Bringing in former colleagues may accelerate execution, but aerospace certification differs materially from automotive-style homologation. Investors will want evidence of experienced designated engineering representatives, robust human-factors testing plans, and early engagement with the FAA on certification basis and means of compliance.
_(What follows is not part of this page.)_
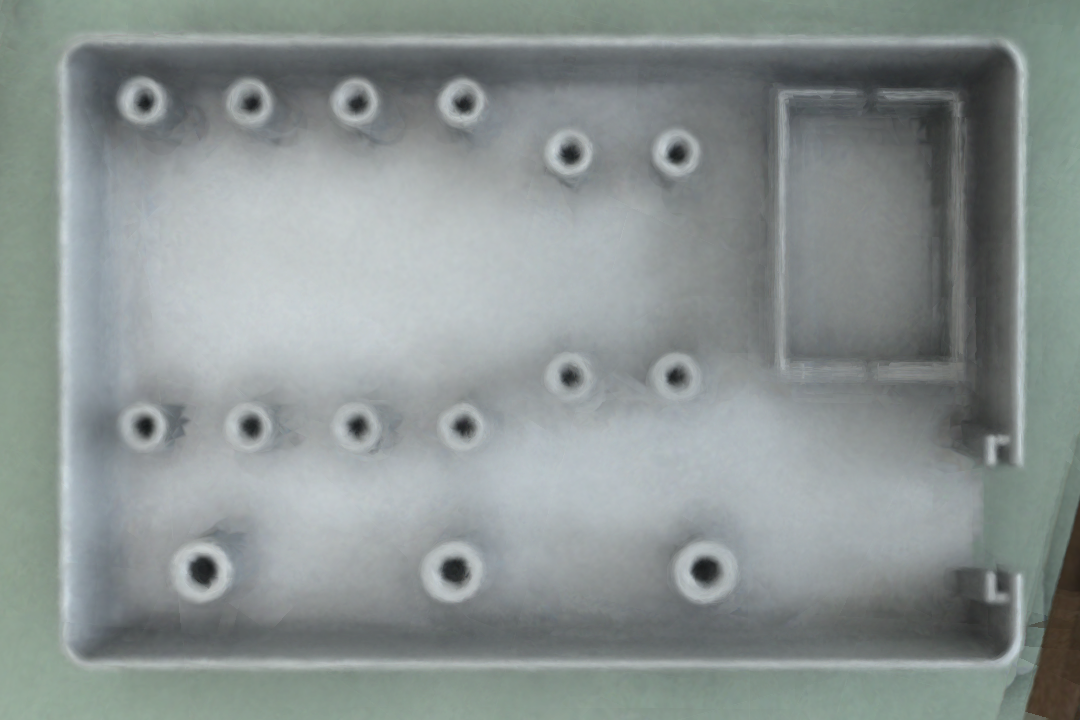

What to Watch Next as Milton Pitches AI-Powered Jets
Key milestones to gauge credibility include:
- A defined certification strategy under Part 23
- Disclosure of Tier-1 avionics and flight-control partners (think Honeywell, Collins, or Garmin) or a convincing rationale for a homegrown stack
- A realistic prototype timeline tied to envelope expansion
- A safety case that moves beyond marketing to verification artifacts
On the financial side, signs of committed capital, not just soft circles, will matter. Any early research contracts from defense agencies, memoranda with charter operators, or pilot training partnerships would further validate demand. For now, Milton’s $1B raise for AI-powered planes is a high-risk, high-visibility bet that will live or die on execution and regulatory proof.